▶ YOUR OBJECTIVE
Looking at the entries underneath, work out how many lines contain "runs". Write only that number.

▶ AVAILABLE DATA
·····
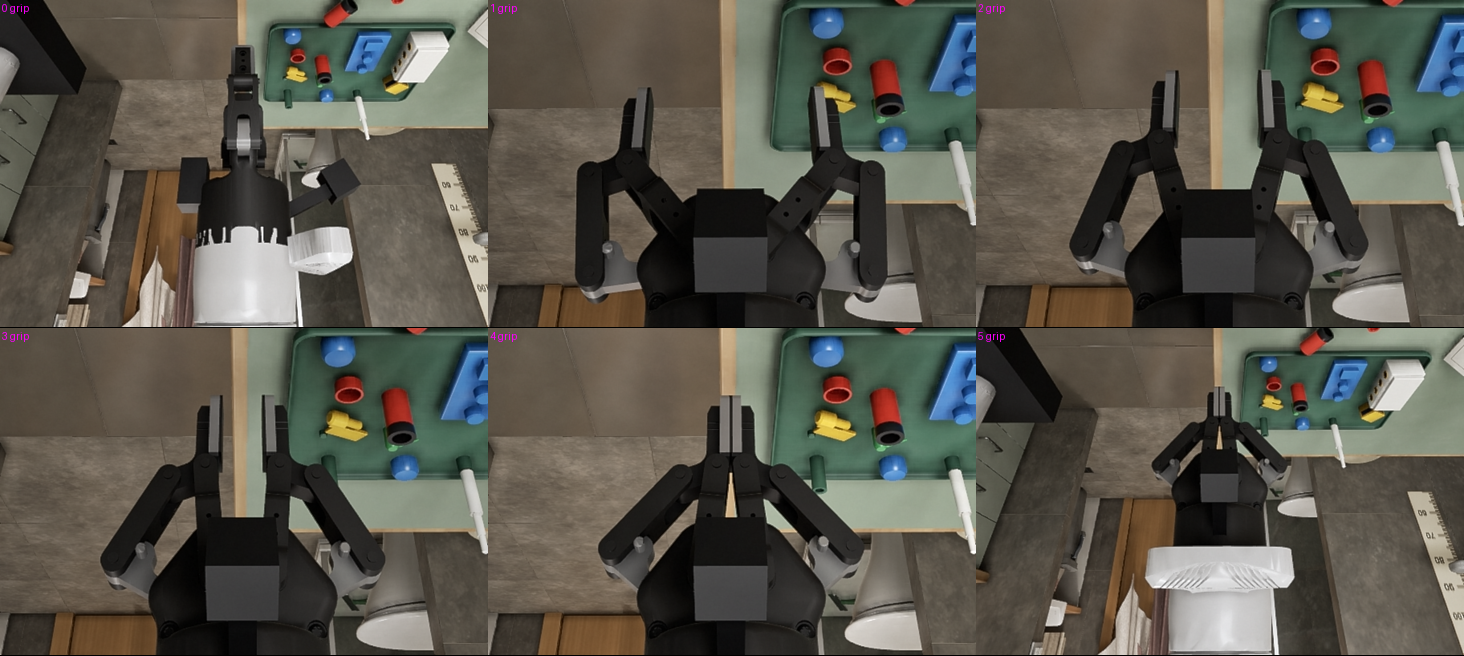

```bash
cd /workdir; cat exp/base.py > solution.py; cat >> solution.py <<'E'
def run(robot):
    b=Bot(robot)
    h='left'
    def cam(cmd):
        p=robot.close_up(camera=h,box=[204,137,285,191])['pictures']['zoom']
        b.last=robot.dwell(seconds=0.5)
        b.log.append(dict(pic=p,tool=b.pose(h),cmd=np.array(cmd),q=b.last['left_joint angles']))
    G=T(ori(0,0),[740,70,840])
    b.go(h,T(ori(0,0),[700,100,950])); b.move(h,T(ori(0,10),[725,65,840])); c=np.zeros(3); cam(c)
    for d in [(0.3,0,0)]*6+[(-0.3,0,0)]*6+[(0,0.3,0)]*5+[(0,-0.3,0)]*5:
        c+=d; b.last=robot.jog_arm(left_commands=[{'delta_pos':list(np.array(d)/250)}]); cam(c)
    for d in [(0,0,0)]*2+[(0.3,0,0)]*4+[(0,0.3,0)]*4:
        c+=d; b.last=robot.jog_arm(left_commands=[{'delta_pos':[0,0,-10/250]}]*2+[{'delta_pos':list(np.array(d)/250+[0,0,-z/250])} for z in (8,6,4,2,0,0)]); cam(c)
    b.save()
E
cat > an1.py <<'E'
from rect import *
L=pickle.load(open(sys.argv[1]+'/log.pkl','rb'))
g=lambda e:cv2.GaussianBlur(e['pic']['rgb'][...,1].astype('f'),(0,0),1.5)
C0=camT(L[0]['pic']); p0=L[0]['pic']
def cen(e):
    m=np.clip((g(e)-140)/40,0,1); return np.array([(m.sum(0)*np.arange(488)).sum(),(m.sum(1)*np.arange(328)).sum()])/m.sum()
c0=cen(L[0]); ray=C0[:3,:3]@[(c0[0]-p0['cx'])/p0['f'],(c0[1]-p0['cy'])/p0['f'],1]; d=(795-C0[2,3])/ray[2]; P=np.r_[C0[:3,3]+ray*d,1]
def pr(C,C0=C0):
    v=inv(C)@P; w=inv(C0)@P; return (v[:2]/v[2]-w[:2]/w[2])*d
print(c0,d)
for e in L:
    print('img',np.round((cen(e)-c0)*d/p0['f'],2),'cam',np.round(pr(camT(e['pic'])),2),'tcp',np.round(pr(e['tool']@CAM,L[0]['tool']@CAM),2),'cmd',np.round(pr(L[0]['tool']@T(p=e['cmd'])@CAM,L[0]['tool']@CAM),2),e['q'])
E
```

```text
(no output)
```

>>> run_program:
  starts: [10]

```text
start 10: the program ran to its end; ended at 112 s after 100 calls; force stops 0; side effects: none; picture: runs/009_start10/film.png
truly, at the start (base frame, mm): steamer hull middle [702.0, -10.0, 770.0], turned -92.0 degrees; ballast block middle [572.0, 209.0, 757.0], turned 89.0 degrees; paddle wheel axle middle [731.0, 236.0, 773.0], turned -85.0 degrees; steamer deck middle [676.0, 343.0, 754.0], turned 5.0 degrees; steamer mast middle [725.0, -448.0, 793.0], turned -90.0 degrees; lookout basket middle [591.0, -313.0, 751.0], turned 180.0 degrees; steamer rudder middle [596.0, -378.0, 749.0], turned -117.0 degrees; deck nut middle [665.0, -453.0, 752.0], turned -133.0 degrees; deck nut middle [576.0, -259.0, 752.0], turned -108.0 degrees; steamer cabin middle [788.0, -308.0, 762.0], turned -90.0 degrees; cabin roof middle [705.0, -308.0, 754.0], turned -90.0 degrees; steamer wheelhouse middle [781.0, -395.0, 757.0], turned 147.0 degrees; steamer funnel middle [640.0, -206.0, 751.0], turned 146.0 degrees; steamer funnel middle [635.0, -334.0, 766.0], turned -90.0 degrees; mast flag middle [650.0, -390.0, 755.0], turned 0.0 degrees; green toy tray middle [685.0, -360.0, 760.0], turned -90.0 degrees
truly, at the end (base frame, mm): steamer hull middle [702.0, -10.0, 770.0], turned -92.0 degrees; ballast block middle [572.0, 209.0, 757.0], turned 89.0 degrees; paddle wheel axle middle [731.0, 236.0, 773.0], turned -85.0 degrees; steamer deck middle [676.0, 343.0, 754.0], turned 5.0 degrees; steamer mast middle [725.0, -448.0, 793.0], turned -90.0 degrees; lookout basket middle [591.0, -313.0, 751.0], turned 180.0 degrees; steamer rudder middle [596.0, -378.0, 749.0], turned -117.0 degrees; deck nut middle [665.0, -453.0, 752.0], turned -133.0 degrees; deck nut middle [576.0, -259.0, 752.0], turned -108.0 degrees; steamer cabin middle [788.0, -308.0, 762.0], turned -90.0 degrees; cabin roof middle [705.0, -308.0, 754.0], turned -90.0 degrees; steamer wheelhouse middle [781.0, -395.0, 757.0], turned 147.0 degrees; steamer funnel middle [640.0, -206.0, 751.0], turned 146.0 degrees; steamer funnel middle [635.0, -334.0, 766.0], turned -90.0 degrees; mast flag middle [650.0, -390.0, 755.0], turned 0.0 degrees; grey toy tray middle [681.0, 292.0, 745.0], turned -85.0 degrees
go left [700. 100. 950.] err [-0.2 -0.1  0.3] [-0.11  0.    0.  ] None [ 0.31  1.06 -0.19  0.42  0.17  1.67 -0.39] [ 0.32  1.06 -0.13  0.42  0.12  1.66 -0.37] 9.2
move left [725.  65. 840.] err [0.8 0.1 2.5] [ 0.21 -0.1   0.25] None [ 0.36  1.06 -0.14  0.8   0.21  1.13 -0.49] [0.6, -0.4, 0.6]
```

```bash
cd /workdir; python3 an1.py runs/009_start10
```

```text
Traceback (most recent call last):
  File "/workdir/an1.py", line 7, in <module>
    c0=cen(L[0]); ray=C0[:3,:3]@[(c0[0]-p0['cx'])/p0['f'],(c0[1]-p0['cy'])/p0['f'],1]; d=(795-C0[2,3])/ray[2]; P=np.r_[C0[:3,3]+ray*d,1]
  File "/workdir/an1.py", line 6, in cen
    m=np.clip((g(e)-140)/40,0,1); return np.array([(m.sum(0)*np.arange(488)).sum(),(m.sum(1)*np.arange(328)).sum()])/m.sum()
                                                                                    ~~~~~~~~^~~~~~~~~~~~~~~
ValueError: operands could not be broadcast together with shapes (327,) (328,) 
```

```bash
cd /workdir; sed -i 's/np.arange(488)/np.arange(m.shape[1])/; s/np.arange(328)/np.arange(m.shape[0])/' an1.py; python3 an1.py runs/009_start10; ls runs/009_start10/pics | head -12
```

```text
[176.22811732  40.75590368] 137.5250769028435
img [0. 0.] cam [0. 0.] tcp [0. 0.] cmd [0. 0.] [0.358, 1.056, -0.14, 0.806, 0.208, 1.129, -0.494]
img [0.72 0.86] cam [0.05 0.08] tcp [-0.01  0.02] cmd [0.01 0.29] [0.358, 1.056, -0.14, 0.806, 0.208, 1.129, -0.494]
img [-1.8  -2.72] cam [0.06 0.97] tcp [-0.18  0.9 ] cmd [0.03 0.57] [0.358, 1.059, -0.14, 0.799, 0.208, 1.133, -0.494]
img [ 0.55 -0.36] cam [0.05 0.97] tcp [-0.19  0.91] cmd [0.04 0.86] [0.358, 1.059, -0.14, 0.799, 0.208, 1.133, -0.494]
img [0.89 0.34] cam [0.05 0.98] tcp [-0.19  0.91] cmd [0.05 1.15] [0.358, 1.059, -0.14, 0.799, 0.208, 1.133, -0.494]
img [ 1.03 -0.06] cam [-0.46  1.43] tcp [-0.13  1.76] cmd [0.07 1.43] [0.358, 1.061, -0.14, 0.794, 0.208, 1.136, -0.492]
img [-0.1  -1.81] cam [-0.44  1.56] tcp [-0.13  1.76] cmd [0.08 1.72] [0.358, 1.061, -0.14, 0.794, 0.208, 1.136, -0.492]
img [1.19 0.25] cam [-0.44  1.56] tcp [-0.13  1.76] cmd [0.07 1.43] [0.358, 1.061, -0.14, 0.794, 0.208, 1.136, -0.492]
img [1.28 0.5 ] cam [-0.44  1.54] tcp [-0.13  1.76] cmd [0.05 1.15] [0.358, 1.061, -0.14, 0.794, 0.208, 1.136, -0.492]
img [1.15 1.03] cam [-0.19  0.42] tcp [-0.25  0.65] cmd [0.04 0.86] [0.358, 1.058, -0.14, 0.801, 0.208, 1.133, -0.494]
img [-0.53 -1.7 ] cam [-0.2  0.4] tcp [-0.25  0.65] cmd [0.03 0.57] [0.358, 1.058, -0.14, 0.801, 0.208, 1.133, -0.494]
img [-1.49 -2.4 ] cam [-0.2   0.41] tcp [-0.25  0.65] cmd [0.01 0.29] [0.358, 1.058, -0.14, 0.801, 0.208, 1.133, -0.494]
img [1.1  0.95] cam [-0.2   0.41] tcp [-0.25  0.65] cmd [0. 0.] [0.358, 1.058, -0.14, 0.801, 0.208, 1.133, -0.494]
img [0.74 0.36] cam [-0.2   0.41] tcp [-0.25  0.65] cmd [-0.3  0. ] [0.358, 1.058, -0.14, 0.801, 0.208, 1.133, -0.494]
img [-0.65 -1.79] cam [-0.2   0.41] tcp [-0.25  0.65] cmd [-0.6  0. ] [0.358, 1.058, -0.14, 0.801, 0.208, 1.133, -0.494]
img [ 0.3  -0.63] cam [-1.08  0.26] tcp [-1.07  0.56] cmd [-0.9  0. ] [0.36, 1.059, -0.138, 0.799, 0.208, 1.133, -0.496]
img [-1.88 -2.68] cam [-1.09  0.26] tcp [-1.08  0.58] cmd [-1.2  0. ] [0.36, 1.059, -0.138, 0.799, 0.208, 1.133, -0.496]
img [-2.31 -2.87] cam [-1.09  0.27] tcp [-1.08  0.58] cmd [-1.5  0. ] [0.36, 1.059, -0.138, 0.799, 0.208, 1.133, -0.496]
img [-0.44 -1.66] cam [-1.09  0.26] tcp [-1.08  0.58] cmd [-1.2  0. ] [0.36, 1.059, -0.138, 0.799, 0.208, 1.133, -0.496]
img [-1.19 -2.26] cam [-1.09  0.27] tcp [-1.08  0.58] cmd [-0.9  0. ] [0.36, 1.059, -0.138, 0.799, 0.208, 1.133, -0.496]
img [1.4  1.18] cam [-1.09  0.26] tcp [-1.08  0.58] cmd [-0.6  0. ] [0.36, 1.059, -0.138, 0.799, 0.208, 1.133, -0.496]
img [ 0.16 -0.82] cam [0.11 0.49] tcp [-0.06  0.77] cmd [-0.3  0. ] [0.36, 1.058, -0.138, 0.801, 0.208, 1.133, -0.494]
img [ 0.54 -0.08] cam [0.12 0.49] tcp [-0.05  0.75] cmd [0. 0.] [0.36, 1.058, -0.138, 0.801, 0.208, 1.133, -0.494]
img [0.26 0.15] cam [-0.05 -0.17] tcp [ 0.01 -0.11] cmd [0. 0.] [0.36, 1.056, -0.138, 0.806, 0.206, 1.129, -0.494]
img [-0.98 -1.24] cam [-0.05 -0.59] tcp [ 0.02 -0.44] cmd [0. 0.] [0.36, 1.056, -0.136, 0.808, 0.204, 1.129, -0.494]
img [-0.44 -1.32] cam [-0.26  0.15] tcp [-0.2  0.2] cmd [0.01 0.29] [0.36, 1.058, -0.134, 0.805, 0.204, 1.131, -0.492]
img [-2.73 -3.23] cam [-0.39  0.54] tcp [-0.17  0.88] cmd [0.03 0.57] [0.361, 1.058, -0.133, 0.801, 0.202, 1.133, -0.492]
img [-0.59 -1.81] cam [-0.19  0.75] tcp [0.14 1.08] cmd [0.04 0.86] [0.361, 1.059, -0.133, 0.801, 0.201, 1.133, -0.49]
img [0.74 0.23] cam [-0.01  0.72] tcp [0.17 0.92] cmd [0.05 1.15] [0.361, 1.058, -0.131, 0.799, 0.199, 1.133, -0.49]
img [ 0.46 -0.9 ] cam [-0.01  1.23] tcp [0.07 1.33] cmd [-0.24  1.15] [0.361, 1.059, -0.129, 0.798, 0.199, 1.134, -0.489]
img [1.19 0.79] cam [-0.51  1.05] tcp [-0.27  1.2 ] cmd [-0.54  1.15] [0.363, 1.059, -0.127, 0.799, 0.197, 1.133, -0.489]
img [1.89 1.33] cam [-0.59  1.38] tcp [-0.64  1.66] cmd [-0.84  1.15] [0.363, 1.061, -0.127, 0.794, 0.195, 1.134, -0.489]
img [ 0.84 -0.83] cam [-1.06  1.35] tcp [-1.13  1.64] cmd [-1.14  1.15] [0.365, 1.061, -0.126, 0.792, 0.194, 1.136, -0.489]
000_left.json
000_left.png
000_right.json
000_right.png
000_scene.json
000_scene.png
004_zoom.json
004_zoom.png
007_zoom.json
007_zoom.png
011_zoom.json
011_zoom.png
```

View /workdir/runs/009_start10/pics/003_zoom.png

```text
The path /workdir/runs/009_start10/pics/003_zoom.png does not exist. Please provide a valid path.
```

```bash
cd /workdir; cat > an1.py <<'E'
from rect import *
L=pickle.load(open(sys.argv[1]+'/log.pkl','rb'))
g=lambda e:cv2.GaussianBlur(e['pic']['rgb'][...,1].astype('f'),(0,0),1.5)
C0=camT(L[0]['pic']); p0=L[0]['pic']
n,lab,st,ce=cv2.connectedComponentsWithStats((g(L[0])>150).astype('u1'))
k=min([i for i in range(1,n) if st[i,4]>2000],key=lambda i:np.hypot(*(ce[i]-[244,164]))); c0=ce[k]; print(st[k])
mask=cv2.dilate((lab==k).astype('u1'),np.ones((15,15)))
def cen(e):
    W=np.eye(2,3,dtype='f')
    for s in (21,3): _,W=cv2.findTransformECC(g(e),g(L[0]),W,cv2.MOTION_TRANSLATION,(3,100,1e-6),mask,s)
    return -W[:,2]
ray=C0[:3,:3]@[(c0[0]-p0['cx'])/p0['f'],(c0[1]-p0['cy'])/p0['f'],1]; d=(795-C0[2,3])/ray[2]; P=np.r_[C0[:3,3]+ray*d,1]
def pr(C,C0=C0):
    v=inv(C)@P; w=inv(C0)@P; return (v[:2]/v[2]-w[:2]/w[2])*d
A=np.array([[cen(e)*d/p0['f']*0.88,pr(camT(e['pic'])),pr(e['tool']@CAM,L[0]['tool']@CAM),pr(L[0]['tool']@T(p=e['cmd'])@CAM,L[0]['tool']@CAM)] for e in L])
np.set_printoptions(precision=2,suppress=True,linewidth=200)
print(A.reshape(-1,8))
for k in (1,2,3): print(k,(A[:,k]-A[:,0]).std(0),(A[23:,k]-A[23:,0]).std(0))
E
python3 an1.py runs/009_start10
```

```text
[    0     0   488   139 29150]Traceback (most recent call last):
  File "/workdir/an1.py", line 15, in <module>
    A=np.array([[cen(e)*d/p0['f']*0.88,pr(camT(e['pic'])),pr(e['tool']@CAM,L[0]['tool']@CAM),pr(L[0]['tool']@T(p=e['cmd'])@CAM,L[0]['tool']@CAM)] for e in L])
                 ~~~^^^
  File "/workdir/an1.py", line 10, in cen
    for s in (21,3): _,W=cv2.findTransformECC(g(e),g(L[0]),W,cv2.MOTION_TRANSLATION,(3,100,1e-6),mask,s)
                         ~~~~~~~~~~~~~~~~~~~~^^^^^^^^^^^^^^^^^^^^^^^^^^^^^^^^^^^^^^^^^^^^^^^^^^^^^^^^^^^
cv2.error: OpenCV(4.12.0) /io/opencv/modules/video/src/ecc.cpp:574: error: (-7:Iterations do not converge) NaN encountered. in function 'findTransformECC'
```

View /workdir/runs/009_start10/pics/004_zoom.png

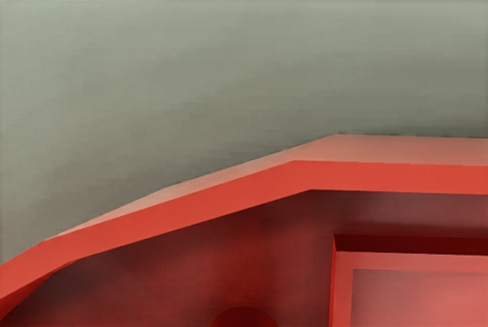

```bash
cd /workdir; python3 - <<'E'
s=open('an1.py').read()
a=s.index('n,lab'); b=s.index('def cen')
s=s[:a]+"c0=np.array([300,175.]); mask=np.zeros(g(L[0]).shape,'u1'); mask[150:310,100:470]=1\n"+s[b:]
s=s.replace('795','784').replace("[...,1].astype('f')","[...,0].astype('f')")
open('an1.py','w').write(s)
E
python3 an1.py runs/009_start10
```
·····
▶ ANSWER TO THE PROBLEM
8